Tendría entre 25 y 30 años de edad. Su piel curtida por el aire seco y las largas jornadas bajo el intenso sol del desierto lo hacían parecer mucho mayor. En su humilde vivienda, no lejos de aquel apacible lugar en que cuidaba animales, a esas horas descansaba su familia; tres inquietos niños, una joven adolescente y una esposa por la que sentía una gran añoranza. Quizás, porque sus ojos oscuros siempre le llenaban de esperanza.
La leyenda describe a aquel hombre como tosco, de poco hablar y sin mucho humor que apreciar. Sacrificio, dolor y una inigualable espera interior describían su vida. Sin embargo, aquella madrugada sus ojos estaban particularmente iluminados y su rostro rebosaba de un extraño gozo. Nadie sabe con precisión lo que ocurrió. El antiguo relato tampoco ofrece muchos detalles. Los que estaban con él también se mostraban con una alegría poco común. Así habían regresado tras visitar a “una mujer que acababa de dar a luz”, apunta escuetamente el escrito que tiene como escenario el centro de Cisjordania.

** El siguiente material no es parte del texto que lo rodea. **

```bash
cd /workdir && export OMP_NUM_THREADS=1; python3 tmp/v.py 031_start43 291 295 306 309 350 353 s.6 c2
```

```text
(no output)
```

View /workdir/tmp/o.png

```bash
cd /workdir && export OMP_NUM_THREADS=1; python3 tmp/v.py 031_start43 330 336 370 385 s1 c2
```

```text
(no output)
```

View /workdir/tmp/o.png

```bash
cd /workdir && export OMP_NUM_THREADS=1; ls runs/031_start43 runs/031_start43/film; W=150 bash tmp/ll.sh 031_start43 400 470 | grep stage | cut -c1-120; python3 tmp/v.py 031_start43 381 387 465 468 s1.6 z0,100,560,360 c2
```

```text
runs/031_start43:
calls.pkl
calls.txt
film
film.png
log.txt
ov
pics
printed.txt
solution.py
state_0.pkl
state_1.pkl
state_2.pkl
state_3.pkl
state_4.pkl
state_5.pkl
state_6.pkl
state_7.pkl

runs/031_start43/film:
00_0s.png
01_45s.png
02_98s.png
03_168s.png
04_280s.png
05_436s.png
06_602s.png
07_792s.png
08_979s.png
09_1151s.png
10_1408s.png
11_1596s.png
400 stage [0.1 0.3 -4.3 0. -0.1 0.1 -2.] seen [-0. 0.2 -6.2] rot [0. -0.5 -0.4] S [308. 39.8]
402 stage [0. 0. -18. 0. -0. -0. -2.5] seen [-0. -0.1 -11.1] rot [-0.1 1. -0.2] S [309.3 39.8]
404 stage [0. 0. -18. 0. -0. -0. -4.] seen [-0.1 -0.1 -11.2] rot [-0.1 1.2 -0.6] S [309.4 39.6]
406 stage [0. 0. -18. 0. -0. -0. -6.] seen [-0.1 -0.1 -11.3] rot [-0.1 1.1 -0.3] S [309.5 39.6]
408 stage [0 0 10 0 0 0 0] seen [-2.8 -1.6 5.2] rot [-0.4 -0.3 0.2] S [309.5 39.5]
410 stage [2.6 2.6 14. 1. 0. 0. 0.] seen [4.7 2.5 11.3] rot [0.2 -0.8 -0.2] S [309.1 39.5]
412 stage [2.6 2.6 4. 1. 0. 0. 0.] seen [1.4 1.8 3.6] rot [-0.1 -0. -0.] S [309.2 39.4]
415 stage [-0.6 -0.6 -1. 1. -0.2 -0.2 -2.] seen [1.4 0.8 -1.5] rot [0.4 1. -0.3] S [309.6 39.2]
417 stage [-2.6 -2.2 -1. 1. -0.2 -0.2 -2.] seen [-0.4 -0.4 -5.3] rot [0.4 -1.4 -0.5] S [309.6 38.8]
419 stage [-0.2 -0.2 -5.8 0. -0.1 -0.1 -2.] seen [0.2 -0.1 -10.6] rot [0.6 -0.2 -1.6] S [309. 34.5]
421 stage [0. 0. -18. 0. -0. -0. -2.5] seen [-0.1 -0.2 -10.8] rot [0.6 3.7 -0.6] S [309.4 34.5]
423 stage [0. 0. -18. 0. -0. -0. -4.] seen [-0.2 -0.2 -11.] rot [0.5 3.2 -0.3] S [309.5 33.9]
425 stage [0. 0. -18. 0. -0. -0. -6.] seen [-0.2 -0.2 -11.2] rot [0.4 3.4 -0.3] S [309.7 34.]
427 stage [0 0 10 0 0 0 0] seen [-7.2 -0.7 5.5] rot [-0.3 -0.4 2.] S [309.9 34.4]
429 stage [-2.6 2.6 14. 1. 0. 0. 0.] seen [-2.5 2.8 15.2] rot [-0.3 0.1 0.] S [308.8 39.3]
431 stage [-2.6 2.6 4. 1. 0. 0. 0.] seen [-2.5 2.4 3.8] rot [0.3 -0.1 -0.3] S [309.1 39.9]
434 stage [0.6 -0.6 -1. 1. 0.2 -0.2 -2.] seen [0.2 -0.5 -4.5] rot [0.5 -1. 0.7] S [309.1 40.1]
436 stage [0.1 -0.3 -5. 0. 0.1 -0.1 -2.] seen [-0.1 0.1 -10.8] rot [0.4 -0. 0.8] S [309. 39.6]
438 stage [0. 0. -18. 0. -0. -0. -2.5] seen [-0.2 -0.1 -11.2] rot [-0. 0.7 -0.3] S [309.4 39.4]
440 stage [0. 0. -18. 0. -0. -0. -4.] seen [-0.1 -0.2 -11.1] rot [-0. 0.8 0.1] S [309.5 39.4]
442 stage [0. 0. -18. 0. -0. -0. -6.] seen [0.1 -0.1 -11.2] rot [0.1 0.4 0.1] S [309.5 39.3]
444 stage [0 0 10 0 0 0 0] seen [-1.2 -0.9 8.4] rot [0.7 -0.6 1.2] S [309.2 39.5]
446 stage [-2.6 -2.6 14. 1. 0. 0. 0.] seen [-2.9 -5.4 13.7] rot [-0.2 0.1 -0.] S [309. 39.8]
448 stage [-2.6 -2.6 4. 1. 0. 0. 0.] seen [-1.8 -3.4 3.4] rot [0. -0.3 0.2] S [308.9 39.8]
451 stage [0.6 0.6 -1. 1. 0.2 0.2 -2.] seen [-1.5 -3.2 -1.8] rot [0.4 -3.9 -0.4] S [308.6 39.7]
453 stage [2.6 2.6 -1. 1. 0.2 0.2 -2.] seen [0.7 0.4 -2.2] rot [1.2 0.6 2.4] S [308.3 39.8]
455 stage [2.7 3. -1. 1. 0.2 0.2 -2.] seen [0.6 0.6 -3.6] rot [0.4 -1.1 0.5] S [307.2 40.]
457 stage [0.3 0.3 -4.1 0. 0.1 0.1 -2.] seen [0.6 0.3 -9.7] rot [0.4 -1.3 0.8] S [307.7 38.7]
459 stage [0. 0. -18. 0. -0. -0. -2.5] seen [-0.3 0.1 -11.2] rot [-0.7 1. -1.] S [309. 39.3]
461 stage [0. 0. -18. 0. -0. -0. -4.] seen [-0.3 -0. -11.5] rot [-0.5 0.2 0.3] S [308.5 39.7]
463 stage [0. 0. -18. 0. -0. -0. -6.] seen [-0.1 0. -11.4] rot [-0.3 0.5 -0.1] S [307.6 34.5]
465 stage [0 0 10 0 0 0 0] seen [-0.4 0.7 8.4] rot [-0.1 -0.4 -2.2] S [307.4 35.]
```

En su alforja ya no tenía el pan que le había preparado su familia para soportar la agotadora y fría noche, ni el puñado de sal para el camino. Ahora había un poco de paja, esa tan especial que trajo de aquel luminoso sitio a donde con entusiasmo fue junto con sus compañeros.
Dicen que se lo pidió al padre del recién nacido que parecía sonreír entre tejidos y harapos, animales y aromas particulares. Ahora, el sucio y desgastado bolso de pastoreo se había convertido en un preciado cofre. Aquellos trozos de hierba seca eran valiosos para él; la memoria de un regalo tan inesperado como inolvidable. De hecho, nunca más olvidaría aquella noche, la inexplicable alegría, el susurro de la conmovida madre, y el deseo que había despertado en él aquellos rostros reunidos en la pequeña gruta.

El relato del nacimiento en Belén, si bien imaginario, plantea –no obstante– un punto central de esta festividad. La Navidad sigue siendo la posibilidad –o, por lo menos, la pretensión– de un regalo inesperado para la humanidad. Esa presencia, ese niño, pobre e indefenso, es el ofrecimiento de paz, amor, perdón, gozo del corazón. Es su propuesta, es su mensaje. No tiene otro.
A la postre, es lo que todo ser humano desea: la plenitud, la libertad, amar y ser amado. El desafío de Belén es verificar, antes que afirmar o negar. Una celebración que nos pone ante la hipótesis de un imposible.
Esta fecha, además, vuelve a recordarnos que el ser humano, más allá de la raza, religión o ideología, posee en su corazón, un conjunto de exigencias y deseos inextirpables e inextinguibles que urgen una respuesta. Por alguna razón, existen y están ahí. Alguna respuesta plena debe haber. En este sentido, aunque ya no lo parezca, en medio del trajín diario y la lucha por el dinero y la concreción de nuestros proyectos, la Navidad sigue siendo para el mundo la propuesta –o, quizás la iniciativa– de una respuesta a estos deseos ontológicos de la persona.
El fantástico escritor y periodista Gilbert Keith Chesterton, más conocido como G. K. Chesterton, (1874-1936), había afirmado que “la Navidad no encaja en absoluto con el mundo moderno”. Y tal vez es así porque ya no podemos aceptar que exista una posibilidad que pueda llenar las expectativas de nuestra existencia. El mundo moderno niega la categoría de la posibilidad, y la Navidad es, en esencia, ese espacio de duda ante la negación.
Claro, también están otras opciones, en vidrieras, redes sociales, ideologías, estilos de vida, filosofías, entre otras tantas.
Y en medio de este abanico interminable de opciones, sin embargo, el test de prueba de que aquello es verdadero y corresponde a la dignidad humana, será siempre el mismo: Volver a casa con un regalo inesperado; la mirada cargada de esperanza y el corazón gozoso. Quizás como aquel anónimo pastor del antiguo relato.